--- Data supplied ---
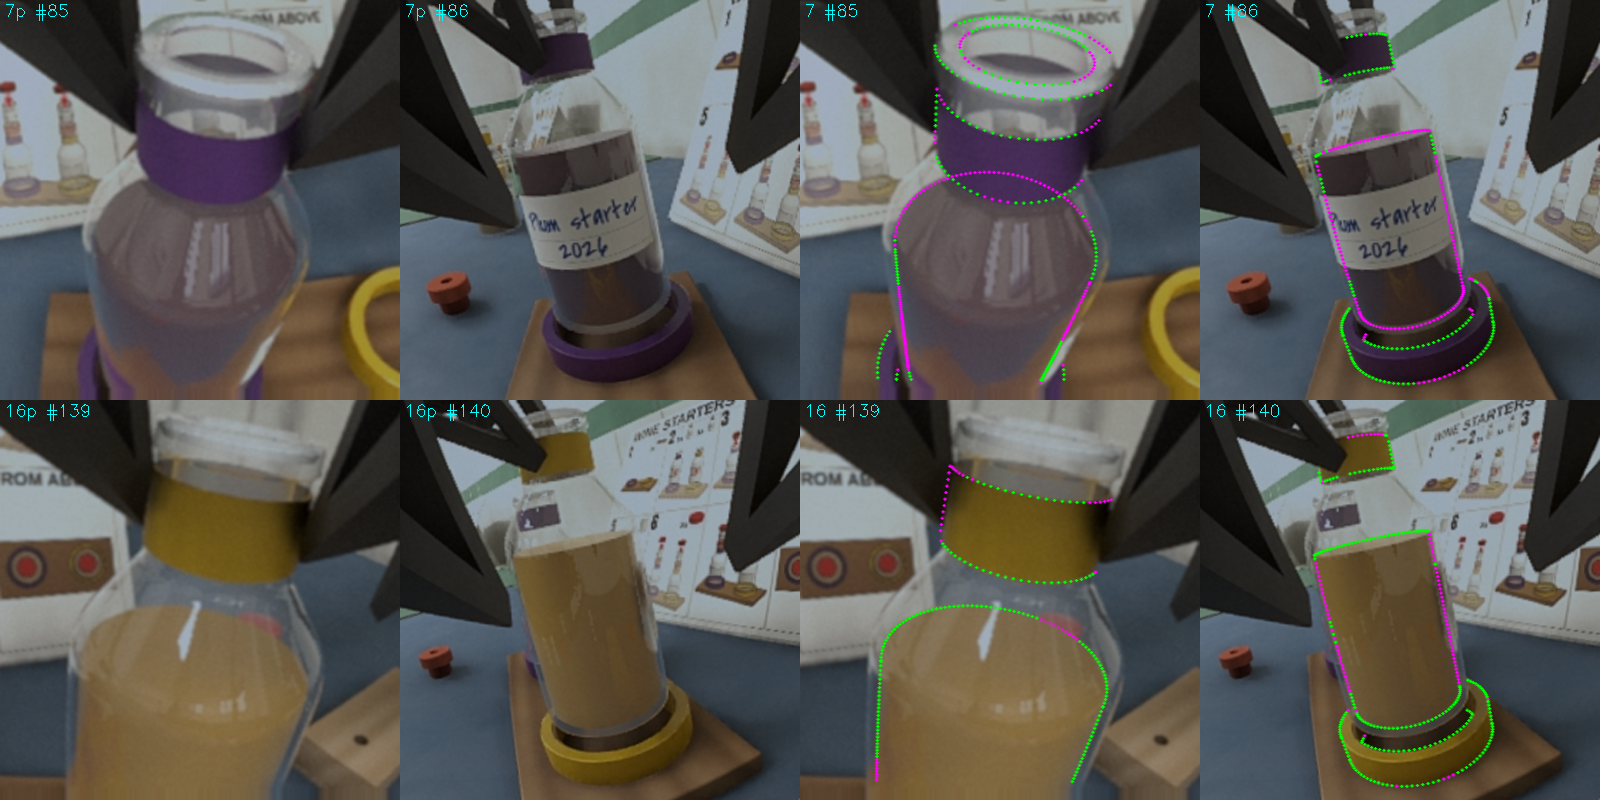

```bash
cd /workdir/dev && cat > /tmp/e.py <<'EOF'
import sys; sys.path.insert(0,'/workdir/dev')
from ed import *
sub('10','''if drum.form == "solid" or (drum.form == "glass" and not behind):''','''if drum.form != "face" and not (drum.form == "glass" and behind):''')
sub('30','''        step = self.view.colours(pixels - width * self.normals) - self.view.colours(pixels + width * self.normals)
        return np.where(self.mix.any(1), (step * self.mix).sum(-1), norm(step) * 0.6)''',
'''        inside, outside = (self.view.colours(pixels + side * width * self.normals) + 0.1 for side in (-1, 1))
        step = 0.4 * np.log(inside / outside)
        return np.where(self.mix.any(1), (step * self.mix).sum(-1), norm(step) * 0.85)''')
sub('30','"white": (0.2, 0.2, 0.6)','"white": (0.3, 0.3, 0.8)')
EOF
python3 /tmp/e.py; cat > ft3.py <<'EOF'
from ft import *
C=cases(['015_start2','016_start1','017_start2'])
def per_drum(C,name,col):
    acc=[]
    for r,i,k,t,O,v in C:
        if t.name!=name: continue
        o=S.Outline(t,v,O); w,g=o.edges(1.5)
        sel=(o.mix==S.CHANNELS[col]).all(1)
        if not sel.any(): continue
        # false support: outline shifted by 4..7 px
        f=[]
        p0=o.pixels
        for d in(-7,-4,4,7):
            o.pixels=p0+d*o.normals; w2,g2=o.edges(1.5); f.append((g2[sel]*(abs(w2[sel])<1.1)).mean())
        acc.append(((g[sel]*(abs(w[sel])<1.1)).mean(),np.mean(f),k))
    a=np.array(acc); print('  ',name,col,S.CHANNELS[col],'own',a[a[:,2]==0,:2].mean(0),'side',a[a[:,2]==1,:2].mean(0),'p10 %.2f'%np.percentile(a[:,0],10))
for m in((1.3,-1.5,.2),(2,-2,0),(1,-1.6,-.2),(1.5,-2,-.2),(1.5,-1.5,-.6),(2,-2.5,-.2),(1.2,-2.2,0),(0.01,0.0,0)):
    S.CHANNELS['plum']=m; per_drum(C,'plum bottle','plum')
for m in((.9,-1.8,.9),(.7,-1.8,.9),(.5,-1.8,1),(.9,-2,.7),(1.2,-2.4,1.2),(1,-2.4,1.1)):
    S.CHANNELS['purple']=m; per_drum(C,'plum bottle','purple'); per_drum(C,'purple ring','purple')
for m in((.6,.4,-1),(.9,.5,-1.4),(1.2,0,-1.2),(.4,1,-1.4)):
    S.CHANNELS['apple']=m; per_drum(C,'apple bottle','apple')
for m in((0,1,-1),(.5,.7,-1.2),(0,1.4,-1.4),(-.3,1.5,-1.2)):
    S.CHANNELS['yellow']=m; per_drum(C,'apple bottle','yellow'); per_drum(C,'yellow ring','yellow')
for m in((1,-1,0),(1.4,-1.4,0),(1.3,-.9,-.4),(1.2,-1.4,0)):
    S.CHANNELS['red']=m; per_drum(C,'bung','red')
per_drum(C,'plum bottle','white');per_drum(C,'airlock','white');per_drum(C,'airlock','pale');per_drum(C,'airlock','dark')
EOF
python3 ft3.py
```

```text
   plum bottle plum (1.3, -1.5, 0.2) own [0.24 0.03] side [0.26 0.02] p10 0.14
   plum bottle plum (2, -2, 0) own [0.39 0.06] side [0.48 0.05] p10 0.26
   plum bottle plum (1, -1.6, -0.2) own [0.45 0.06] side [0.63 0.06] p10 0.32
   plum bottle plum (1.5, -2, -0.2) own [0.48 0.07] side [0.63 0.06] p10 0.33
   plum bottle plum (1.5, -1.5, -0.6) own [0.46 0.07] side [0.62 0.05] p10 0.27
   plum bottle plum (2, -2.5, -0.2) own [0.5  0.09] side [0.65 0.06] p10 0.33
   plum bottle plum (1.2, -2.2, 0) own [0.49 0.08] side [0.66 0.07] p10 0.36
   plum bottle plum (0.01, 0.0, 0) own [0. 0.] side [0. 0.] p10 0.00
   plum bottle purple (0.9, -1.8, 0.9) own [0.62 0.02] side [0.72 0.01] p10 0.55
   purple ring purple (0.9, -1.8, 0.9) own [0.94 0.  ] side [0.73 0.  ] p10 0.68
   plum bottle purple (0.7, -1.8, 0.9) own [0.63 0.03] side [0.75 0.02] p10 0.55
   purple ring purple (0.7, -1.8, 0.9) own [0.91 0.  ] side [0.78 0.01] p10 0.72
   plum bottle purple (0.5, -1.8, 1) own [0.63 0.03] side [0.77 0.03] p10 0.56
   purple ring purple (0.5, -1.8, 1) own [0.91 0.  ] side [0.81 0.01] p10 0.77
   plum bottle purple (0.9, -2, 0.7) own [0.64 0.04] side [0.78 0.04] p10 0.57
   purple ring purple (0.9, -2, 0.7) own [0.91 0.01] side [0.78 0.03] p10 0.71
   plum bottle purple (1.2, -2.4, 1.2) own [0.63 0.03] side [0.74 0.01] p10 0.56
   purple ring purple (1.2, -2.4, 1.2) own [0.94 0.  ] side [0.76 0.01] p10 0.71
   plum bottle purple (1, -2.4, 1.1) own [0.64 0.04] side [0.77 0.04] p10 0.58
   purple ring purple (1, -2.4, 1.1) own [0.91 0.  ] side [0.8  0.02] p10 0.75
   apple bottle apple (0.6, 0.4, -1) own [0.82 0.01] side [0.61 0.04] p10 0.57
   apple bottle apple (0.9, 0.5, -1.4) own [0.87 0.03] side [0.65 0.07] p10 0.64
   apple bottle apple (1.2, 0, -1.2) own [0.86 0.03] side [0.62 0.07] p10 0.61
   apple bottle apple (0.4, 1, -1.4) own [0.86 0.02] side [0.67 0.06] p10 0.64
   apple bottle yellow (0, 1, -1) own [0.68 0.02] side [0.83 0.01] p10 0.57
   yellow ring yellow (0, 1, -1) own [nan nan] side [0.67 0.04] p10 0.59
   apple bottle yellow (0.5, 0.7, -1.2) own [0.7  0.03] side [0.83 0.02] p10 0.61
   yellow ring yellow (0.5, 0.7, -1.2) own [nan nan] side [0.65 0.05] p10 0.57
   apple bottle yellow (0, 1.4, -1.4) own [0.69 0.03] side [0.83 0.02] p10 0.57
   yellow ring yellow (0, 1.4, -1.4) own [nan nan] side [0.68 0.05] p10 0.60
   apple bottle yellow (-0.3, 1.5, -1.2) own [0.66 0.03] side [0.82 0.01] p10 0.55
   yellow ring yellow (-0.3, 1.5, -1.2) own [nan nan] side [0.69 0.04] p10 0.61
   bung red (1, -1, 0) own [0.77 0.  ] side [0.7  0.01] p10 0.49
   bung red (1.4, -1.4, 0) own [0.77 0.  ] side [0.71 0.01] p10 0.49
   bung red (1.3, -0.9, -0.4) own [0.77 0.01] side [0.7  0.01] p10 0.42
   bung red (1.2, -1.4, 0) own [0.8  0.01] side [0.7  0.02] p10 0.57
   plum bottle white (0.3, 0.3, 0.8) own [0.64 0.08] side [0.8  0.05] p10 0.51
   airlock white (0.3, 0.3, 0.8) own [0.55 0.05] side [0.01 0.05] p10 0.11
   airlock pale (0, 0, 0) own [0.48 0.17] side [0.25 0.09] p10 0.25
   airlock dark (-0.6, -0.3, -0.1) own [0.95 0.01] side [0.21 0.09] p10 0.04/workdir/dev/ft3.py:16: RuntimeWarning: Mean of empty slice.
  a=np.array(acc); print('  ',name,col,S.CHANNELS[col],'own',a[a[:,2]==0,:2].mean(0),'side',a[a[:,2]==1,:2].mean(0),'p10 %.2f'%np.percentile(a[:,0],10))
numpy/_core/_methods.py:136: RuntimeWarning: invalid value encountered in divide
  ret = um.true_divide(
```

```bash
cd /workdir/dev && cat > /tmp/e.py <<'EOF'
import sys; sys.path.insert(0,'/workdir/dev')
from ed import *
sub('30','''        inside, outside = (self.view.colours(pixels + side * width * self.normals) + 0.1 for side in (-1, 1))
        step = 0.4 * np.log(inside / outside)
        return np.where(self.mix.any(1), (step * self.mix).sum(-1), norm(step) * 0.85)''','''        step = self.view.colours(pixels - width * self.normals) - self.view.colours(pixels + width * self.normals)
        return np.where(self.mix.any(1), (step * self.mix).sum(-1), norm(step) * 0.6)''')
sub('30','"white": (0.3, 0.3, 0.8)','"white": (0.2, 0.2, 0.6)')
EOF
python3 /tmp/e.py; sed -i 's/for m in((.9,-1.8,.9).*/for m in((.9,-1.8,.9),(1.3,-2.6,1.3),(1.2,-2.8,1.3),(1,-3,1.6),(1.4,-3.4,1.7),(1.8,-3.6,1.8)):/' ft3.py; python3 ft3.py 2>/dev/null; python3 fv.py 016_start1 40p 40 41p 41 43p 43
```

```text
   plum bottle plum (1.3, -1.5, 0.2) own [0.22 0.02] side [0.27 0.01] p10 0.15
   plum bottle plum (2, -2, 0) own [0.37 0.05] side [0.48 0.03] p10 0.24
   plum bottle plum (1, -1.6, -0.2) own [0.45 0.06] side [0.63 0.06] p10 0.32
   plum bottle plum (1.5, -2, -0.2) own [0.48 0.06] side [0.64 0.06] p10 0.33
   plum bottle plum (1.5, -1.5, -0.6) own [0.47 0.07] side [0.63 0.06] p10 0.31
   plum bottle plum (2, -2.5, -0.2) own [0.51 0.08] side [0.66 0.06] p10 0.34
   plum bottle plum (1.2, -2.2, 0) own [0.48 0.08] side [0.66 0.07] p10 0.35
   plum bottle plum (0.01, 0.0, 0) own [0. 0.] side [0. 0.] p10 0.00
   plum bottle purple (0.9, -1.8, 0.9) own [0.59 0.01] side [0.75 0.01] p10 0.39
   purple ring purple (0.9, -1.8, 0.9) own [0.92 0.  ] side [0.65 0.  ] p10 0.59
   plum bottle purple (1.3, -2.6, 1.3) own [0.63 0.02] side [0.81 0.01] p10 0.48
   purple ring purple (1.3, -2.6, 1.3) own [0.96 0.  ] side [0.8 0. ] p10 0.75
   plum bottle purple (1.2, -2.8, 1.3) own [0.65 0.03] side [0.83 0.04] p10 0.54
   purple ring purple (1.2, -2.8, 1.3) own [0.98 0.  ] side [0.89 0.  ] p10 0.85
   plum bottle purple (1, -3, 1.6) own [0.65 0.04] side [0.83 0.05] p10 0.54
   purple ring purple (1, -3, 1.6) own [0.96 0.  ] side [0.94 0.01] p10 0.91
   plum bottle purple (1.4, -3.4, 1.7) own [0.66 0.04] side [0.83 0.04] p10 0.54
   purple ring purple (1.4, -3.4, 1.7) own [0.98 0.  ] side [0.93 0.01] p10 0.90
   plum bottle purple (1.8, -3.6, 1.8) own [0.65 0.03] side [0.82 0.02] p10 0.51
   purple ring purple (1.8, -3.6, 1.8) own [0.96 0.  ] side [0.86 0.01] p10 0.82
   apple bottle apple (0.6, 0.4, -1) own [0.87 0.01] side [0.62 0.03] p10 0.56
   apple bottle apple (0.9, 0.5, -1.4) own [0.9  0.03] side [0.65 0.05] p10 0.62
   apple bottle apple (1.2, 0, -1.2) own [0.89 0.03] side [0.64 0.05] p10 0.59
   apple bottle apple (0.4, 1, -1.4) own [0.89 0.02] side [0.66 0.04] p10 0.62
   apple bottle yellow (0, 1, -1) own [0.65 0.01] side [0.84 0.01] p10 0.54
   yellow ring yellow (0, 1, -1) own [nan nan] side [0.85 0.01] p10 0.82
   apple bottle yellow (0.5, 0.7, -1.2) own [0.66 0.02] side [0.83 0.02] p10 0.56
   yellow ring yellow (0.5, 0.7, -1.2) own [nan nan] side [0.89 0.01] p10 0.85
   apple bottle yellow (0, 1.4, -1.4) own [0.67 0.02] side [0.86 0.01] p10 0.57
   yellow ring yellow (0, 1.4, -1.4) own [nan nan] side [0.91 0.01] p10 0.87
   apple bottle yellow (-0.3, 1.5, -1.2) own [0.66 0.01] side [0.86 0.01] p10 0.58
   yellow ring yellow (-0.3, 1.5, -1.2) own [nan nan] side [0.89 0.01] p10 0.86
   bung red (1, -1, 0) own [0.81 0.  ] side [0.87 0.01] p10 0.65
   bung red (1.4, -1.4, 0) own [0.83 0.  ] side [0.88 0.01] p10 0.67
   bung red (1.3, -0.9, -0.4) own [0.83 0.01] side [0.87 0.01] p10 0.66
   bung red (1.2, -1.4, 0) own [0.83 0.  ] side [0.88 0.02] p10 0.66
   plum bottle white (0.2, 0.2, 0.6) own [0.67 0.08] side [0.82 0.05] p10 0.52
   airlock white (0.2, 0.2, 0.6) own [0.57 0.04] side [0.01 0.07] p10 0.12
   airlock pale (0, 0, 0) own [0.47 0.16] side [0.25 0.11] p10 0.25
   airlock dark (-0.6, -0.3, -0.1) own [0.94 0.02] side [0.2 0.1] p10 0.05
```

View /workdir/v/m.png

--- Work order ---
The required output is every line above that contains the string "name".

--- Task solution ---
def per_drum(C,name,col):
        if t.name!=name: continue
    a=np.array(acc); print('  ',name,col,S.CHANNELS[col],'own',a[a[:,2]==0,:2].mean(0),'side',a[a[:,2]==1,:2].mean(0),'p10 %.2f'%np.percentile(a[:,0],10))
  a=np.array(acc); print('  ',name,col,S.CHANNELS[col],'own',a[a[:,2]==0,:2].mean(0),'side',a[a[:,2]==1,:2].mean(0),'p10 %.2f'%np.percentile(a[:,0],10))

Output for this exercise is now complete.